Days before the annual commemoration of “Araw ng Kagitingan,” Malacanang assured support for Filipino war veterans and their families.
In a radio interview, Presidential Communications Secretary Herminio Coloma Jr. said the Aquino government is committed to fully deliver the benefits of the thousands of World War II veterans.

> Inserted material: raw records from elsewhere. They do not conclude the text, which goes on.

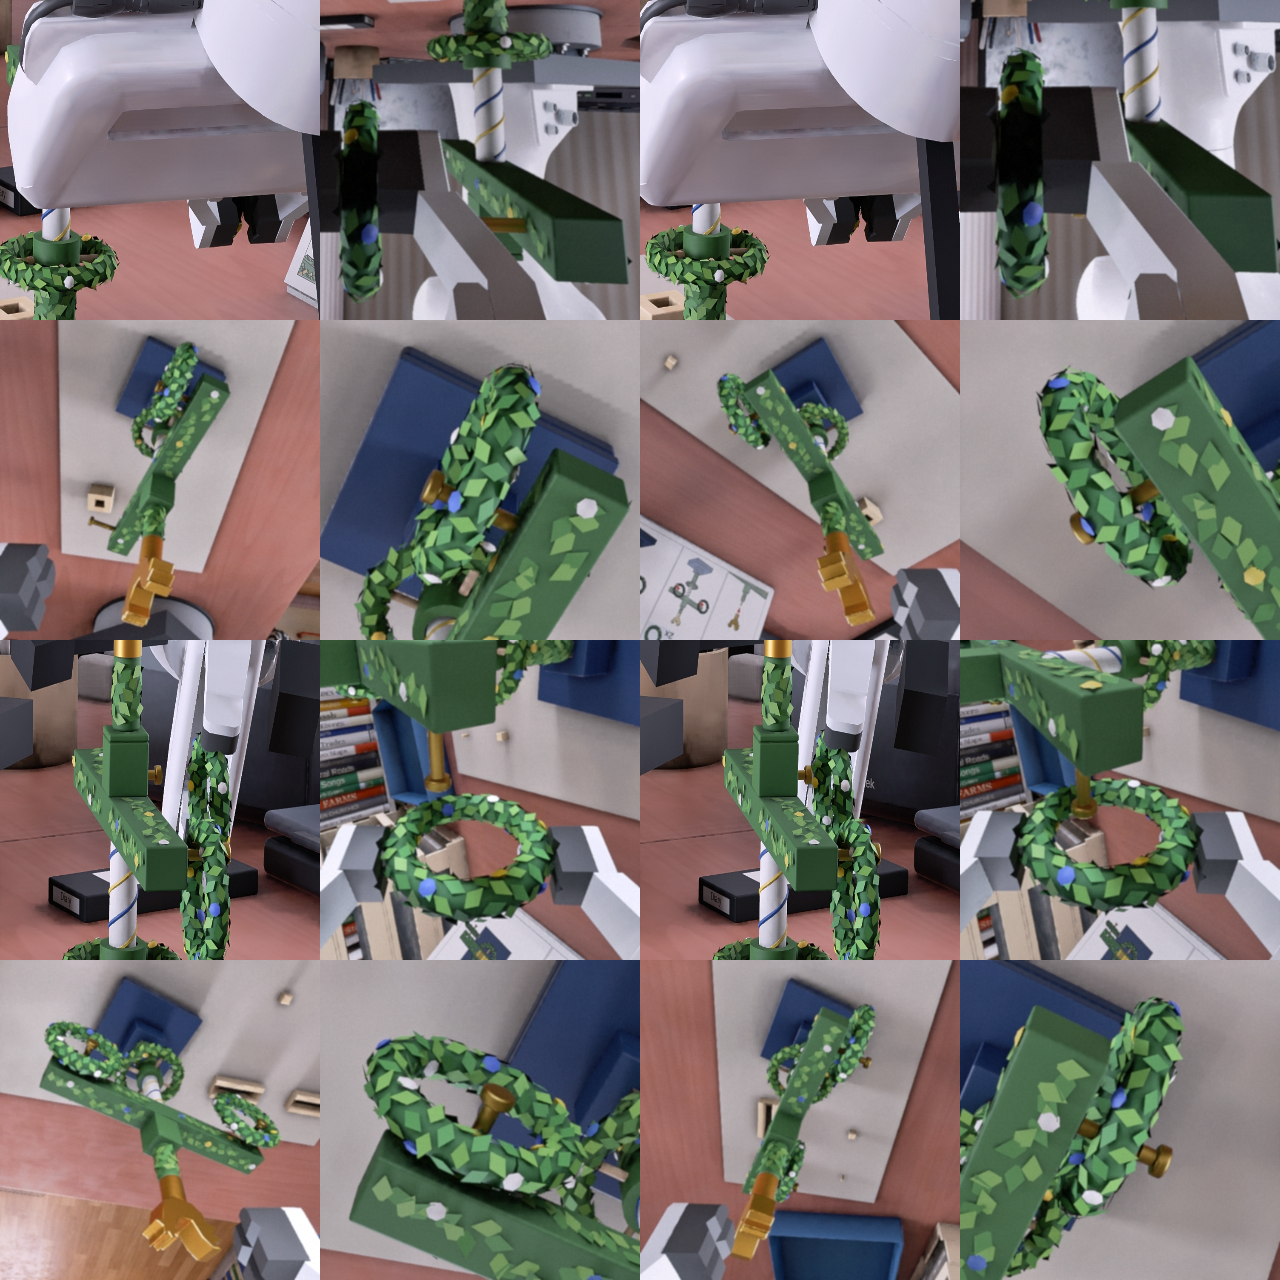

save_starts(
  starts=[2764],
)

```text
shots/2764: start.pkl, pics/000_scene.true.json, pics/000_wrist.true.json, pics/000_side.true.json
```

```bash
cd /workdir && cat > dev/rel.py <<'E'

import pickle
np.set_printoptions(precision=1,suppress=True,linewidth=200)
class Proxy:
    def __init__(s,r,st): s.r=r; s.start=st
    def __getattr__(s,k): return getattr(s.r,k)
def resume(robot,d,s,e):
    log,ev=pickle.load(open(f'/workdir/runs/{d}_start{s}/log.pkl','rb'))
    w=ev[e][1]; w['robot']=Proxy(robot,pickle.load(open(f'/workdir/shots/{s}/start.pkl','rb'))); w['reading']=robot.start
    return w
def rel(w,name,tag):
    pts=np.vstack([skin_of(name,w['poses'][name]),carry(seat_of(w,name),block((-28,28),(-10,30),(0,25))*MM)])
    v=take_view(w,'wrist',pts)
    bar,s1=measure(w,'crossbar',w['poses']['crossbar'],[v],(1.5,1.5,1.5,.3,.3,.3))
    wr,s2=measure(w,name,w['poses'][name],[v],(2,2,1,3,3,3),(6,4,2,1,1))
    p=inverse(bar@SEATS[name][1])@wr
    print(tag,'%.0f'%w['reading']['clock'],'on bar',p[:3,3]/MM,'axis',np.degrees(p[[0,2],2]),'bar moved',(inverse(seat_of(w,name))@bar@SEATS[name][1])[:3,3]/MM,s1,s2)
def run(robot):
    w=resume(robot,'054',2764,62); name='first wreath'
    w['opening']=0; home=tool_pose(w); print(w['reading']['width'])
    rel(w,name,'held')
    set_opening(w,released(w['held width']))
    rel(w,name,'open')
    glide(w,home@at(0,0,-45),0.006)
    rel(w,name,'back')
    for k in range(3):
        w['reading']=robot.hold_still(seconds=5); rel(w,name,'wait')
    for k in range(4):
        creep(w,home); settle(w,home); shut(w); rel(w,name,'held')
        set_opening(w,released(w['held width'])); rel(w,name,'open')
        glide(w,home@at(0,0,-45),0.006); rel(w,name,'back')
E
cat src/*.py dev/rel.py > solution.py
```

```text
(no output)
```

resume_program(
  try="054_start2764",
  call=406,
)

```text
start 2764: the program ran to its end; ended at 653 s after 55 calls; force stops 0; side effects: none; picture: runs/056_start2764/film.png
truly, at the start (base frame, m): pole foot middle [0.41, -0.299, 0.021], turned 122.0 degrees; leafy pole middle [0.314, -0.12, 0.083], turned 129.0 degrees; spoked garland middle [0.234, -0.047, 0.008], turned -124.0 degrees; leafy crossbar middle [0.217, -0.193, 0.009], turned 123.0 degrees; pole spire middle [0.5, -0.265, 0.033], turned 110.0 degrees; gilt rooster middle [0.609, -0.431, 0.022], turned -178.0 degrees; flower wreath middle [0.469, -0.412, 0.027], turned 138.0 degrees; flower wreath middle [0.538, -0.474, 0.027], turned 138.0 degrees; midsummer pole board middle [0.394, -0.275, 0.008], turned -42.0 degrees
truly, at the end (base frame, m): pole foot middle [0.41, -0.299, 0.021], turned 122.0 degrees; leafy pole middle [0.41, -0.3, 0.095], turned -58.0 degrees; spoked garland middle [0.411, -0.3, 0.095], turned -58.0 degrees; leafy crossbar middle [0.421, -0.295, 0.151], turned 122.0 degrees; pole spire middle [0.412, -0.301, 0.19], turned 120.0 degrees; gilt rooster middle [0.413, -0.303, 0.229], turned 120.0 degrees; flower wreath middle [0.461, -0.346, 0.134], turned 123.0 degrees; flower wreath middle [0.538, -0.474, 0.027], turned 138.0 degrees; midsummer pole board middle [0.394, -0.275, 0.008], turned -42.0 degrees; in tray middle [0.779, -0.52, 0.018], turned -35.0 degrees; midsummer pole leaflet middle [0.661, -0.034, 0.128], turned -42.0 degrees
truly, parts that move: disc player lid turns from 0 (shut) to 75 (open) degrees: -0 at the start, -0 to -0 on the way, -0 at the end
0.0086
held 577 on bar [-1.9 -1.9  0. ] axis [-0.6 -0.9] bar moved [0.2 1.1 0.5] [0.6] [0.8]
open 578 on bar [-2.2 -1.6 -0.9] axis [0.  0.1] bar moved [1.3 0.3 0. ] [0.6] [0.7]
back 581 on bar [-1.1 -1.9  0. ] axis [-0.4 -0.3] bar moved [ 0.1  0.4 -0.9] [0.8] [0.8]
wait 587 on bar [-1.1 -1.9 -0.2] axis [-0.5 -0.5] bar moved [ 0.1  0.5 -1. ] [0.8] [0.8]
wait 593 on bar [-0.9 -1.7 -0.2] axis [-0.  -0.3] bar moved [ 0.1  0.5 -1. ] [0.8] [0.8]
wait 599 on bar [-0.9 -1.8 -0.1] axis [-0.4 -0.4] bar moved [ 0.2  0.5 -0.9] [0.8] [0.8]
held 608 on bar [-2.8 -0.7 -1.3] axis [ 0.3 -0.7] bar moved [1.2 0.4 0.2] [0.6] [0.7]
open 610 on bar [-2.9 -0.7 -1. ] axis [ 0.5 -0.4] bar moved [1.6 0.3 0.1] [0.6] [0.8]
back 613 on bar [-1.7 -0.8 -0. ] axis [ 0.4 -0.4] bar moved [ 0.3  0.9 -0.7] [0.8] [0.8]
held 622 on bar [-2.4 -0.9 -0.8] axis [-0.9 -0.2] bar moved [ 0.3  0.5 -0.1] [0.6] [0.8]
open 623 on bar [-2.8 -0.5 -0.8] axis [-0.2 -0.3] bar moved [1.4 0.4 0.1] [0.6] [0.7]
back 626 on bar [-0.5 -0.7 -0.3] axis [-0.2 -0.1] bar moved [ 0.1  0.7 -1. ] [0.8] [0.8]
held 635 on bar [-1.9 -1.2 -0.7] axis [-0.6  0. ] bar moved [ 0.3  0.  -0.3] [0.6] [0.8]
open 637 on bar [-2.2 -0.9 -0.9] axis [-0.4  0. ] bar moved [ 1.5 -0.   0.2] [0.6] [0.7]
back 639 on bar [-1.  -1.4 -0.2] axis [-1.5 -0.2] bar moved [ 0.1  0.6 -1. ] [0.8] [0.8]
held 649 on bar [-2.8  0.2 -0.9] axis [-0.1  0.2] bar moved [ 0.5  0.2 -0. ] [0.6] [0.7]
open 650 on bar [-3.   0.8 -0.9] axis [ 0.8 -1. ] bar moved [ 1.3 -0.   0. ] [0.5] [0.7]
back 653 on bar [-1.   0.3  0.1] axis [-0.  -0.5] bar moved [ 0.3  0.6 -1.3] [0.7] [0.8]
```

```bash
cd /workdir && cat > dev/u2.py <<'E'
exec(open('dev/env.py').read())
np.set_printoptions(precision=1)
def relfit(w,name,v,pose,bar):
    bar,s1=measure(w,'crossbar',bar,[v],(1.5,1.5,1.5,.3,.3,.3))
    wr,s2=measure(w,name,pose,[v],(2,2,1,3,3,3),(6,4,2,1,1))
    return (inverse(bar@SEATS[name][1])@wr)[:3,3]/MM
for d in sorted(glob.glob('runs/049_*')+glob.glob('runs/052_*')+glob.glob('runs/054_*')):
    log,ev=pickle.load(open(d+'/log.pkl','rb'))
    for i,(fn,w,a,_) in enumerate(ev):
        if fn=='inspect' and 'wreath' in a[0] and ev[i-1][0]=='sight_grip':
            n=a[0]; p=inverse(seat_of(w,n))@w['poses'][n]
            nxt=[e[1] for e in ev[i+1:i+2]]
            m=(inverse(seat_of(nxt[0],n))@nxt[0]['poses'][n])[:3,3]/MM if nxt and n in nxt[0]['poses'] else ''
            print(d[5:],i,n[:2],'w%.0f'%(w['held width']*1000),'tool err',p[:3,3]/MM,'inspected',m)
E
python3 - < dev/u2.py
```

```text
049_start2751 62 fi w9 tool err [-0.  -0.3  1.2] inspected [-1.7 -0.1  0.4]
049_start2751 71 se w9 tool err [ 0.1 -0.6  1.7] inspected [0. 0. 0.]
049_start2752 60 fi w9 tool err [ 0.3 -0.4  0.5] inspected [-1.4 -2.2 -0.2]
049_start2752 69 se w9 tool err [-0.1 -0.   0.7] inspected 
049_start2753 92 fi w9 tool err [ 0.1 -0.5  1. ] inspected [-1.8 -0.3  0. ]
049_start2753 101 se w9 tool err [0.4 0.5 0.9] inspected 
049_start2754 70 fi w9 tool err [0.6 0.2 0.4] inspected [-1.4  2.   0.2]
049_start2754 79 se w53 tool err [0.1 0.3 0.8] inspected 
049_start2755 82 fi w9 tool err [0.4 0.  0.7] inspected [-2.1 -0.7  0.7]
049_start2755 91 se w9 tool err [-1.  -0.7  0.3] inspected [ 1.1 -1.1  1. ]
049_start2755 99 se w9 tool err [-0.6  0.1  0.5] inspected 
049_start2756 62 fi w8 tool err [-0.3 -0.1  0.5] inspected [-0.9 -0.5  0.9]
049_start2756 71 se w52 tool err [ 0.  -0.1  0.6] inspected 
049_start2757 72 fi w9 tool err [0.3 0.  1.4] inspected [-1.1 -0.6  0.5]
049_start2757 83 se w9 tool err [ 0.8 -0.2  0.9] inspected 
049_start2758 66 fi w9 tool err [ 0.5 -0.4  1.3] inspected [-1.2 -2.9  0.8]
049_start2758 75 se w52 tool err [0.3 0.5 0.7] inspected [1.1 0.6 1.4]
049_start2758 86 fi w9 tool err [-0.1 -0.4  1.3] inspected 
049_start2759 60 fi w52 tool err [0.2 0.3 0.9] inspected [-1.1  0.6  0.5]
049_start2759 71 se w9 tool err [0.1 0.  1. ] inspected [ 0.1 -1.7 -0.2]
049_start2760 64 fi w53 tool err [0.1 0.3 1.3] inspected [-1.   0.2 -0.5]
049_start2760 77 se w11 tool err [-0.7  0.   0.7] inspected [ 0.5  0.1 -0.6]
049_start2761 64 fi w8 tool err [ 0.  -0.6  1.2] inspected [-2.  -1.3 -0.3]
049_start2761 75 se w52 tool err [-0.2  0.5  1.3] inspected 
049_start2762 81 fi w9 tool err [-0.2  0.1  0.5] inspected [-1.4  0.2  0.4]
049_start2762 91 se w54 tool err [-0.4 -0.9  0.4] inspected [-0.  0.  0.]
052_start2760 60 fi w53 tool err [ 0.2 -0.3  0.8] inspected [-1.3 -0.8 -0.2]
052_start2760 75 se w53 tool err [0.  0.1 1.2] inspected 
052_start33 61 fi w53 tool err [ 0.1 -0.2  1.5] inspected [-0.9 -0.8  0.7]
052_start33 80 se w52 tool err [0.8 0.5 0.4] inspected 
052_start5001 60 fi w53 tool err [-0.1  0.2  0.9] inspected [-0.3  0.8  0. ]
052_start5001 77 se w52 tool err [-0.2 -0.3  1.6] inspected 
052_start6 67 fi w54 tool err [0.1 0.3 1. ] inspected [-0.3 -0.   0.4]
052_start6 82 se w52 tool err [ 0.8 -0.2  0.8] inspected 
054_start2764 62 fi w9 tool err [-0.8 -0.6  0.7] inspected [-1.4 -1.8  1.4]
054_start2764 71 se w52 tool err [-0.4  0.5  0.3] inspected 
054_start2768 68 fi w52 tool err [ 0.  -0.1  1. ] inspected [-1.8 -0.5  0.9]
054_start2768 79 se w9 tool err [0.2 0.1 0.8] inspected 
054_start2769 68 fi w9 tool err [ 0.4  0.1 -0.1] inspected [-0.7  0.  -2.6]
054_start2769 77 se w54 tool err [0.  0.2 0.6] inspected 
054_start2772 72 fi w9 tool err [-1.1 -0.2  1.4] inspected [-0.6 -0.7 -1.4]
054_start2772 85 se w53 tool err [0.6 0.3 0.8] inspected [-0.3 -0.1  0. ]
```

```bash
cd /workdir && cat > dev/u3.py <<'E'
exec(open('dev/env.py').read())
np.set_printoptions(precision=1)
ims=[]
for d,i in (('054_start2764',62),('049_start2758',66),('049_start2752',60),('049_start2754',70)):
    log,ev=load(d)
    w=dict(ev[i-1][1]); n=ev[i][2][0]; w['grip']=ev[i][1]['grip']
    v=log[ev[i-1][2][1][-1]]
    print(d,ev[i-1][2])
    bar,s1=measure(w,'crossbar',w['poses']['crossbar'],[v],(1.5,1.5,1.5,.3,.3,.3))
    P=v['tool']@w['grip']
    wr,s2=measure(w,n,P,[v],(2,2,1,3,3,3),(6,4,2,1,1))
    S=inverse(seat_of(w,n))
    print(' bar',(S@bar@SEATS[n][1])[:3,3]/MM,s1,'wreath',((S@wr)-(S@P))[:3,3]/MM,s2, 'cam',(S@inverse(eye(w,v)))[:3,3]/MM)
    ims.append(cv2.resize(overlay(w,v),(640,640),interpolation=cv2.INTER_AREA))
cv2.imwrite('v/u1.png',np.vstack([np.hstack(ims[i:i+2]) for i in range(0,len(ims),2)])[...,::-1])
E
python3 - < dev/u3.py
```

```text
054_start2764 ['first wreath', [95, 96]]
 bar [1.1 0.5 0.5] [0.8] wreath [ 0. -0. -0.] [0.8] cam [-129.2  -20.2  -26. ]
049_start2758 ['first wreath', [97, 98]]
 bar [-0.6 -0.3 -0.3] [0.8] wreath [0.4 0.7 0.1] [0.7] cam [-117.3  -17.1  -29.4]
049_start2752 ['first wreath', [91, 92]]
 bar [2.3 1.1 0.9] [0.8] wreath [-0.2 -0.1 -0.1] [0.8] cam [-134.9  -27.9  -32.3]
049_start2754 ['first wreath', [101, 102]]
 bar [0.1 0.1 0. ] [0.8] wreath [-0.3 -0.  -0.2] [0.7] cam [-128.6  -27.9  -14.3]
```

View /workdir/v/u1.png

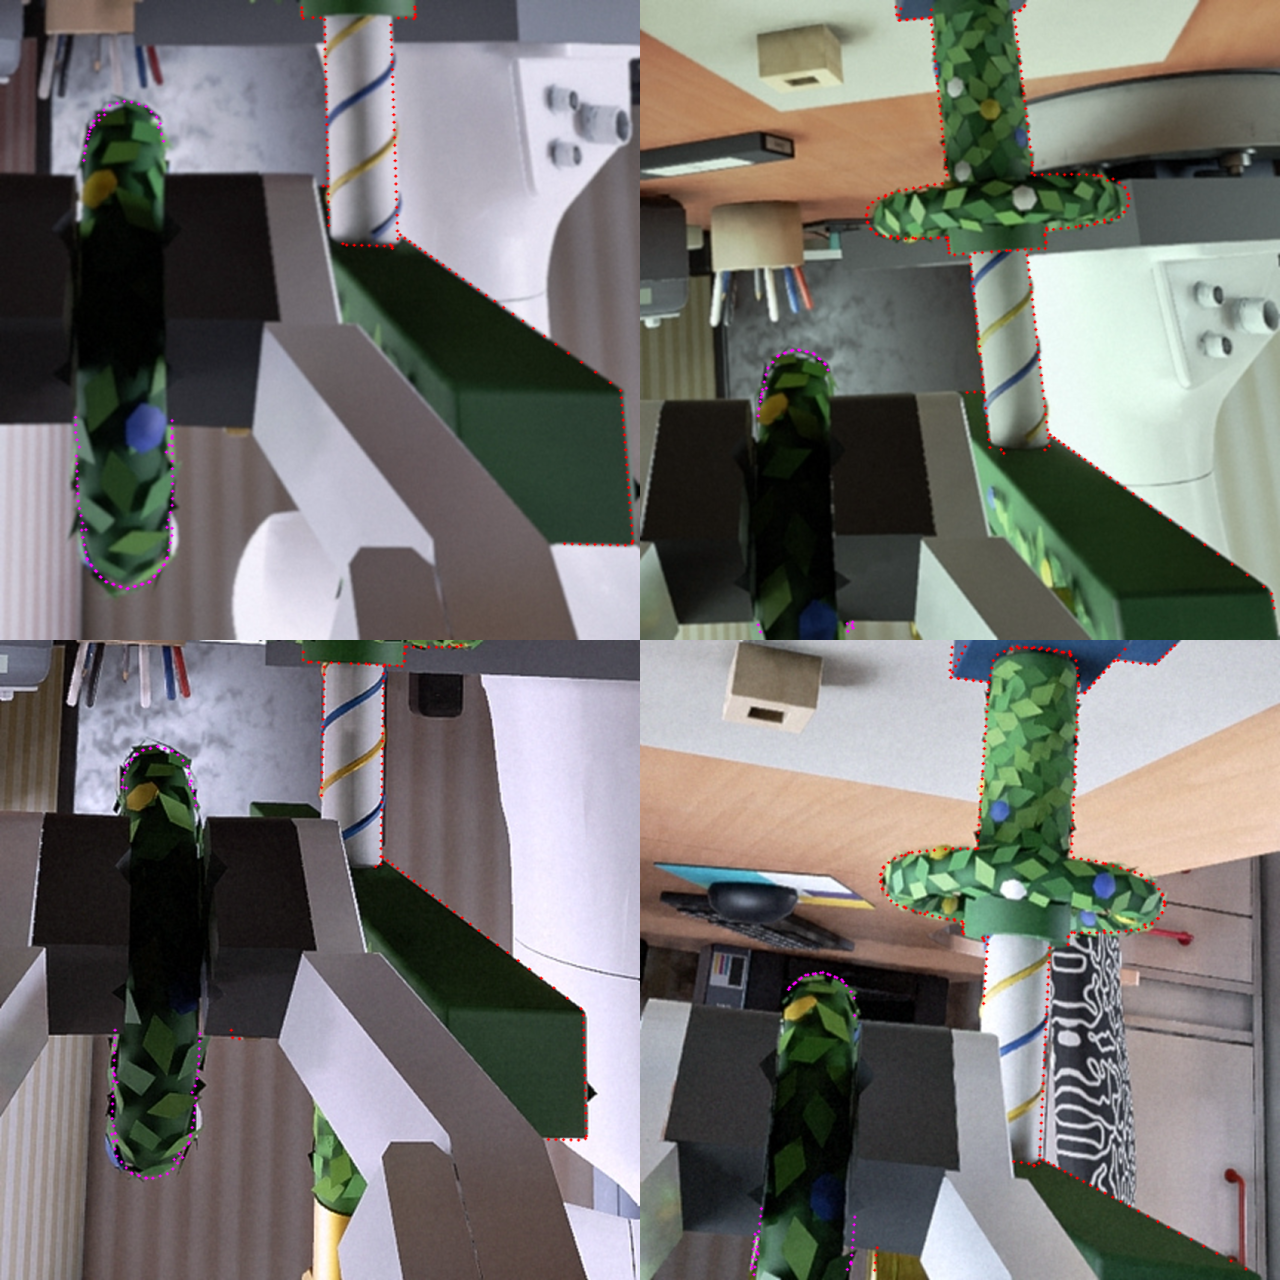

Coloma said the government, through the Philippine Veterans Affairs Office (PVAO), was working hard to deliver in full the benefits to war veterans and their families such as old age disability, total administrative disability, death pension benefits, education, hospitalization, and burial assistance benefits.
He cited the payment of P2.8 billion worth of administrative disability arrears from 1994 to 2002 to 17,817 living war veterans was “one of the milestone achievements” of PVAO last year.
“This has brought the total payment for total administrative disability arrears to P6.93 billion as of this date, which demonstrates the government’s resolve to deliver its commitment as mandated in Republic Act 7696,” he said.
For 2013, Coloma said that the PVAO delivered P10.2 billion in pension benefits to 199,000 beneficiaries.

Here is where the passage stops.